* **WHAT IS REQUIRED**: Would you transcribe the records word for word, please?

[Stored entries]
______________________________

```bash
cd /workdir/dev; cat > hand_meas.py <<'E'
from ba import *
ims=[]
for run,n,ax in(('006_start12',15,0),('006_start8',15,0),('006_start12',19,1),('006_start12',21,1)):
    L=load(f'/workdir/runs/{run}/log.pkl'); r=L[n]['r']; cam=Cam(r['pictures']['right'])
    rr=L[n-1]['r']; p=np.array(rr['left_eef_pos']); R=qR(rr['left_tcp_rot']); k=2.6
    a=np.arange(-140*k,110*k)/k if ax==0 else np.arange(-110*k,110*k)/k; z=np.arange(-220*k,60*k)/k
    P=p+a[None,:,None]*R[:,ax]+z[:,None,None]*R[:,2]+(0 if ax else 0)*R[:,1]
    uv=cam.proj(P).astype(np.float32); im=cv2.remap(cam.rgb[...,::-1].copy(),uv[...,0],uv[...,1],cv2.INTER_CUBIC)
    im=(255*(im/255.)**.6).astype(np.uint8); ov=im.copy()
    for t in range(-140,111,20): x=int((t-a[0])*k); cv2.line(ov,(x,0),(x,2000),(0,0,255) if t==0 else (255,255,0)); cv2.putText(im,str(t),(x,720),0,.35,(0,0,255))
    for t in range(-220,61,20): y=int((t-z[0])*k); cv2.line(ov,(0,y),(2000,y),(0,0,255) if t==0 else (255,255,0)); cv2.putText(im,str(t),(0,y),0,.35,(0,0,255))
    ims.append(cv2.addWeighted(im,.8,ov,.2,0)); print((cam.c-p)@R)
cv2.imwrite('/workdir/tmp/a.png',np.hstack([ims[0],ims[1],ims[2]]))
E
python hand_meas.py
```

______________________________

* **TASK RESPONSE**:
```bash
cd /workdir/dev; cat > hand_meas.py <<'E'
from ba import *
ims=[]
for run,n,ax in(('006_start12',15,0),('006_start8',15,0),('006_start12',19,1),('006_start12',21,1)):
    L=load(f'/workdir/runs/{run}/log.pkl'); r=L[n]['r']; cam=Cam(r['pictures']['right'])
    rr=L[n-1]['r']; p=np.array(rr['left_eef_pos']); R=qR(rr['left_tcp_rot']); k=2.6
    a=np.arange(-140*k,110*k)/k if ax==0 else np.arange(-110*k,110*k)/k; z=np.arange(-220*k,60*k)/k
    P=p+a[None,:,None]*R[:,ax]+z[:,None,None]*R[:,2]+(0 if ax else 0)*R[:,1]
    uv=cam.proj(P).astype(np.float32); im=cv2.remap(cam.rgb[...,::-1].copy(),uv[...,0],uv[...,1],cv2.INTER_CUBIC)
    im=(255*(im/255.)**.6).astype(np.uint8); ov=im.copy()
    for t in range(-140,111,20): x=int((t-a[0])*k); cv2.line(ov,(x,0),(x,2000),(0,0,255) if t==0 else (255,255,0)); cv2.putText(im,str(t),(x,720),0,.35,(0,0,255))
    for t in range(-220,61,20): y=int((t-z[0])*k); cv2.line(ov,(0,y),(2000,y),(0,0,255) if t==0 else (255,255,0)); cv2.putText(im,str(t),(0,y),0,.35,(0,0,255))
    ims.append(cv2.addWeighted(im,.8,ov,.2,0)); print((cam.c-p)@R)
cv2.imwrite('/workdir/tmp/a.png',np.hstack([ims[0],ims[1],ims[2]]))
E
python hand_meas.py
```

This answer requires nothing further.